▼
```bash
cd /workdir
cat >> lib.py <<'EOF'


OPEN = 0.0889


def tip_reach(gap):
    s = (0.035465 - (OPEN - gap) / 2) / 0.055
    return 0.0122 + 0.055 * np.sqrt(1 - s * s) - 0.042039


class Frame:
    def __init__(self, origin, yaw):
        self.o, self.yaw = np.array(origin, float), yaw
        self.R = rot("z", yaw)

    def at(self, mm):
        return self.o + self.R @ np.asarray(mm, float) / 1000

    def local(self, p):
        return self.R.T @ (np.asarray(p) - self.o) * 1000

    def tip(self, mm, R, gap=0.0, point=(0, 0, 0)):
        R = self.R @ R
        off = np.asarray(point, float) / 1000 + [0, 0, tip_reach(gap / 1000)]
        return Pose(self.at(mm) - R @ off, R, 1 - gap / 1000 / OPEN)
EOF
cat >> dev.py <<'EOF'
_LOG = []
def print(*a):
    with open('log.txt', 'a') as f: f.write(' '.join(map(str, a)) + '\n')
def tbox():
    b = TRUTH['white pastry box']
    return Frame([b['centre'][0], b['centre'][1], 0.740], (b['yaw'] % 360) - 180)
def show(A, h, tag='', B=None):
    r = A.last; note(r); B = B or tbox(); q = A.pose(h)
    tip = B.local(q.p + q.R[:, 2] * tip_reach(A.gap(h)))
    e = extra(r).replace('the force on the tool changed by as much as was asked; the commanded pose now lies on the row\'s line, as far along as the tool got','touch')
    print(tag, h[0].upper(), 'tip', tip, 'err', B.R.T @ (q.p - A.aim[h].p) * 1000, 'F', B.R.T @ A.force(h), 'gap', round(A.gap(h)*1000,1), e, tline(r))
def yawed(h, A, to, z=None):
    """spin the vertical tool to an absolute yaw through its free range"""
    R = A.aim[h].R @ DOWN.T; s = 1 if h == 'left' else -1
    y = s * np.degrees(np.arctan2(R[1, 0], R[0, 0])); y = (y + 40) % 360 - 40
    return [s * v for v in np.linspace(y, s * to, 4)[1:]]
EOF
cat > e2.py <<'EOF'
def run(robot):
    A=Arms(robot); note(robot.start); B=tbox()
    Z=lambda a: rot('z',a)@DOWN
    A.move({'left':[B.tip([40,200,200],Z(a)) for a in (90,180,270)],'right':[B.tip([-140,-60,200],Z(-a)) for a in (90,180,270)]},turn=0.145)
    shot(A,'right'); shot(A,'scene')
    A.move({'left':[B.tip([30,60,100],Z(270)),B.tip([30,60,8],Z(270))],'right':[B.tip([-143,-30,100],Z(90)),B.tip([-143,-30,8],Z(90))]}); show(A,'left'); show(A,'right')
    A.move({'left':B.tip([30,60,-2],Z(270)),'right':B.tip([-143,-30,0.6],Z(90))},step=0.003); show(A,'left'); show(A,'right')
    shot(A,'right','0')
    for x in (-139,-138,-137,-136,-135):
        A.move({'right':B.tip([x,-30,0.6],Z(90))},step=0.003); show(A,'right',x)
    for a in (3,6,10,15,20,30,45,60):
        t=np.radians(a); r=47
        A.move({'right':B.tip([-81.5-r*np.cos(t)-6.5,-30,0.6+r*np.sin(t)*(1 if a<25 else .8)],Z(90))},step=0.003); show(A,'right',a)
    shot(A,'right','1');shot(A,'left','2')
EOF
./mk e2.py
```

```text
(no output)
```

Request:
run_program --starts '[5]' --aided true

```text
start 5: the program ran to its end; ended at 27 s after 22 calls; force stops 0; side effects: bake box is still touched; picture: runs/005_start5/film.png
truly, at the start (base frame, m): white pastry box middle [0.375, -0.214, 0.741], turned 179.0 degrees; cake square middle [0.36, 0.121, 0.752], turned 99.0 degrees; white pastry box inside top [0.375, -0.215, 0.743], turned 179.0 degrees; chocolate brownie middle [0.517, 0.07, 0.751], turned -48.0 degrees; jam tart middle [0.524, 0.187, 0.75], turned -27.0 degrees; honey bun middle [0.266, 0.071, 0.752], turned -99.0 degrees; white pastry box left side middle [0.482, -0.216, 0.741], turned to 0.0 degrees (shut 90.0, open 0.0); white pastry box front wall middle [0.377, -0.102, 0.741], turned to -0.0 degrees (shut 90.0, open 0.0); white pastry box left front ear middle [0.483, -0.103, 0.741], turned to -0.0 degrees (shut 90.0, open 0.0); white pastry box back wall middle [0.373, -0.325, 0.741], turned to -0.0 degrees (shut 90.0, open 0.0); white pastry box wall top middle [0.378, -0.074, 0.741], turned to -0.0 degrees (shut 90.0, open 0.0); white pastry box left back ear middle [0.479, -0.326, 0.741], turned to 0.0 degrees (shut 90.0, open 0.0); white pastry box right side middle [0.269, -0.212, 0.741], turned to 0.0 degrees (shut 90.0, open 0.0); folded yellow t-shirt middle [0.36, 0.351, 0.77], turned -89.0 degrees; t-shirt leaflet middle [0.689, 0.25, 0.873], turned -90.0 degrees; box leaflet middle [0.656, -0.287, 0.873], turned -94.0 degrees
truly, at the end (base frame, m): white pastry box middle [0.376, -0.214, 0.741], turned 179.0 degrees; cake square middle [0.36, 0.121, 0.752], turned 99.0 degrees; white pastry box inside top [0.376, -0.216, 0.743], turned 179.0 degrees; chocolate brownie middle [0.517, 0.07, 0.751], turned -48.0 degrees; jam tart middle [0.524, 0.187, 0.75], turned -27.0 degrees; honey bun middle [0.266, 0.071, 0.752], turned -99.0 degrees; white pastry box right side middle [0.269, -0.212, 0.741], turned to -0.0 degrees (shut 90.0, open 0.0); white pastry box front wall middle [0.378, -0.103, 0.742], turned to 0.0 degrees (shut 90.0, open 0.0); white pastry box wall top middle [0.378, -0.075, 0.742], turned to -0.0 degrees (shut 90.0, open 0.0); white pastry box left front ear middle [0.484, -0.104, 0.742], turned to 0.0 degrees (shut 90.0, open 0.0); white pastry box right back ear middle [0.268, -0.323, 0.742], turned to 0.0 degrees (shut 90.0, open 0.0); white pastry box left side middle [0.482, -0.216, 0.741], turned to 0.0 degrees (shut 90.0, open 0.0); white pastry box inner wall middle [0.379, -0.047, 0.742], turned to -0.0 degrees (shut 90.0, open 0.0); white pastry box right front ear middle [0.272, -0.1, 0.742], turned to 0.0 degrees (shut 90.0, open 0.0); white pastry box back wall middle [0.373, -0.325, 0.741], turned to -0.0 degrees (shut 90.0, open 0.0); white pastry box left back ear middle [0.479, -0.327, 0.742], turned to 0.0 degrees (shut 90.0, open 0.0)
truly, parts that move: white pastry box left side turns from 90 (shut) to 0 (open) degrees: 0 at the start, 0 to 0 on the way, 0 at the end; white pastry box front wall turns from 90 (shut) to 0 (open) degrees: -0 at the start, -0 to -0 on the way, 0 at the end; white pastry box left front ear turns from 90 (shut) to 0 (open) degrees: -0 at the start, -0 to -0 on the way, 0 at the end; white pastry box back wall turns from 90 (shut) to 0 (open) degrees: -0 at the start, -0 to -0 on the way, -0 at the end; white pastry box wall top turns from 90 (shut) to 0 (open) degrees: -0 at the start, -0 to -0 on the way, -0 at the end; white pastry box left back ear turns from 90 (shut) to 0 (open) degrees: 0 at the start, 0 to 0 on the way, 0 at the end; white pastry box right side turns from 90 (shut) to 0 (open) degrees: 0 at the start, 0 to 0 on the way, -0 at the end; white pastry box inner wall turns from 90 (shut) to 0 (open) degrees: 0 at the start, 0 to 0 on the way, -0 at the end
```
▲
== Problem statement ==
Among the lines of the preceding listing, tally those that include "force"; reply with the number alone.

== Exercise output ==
3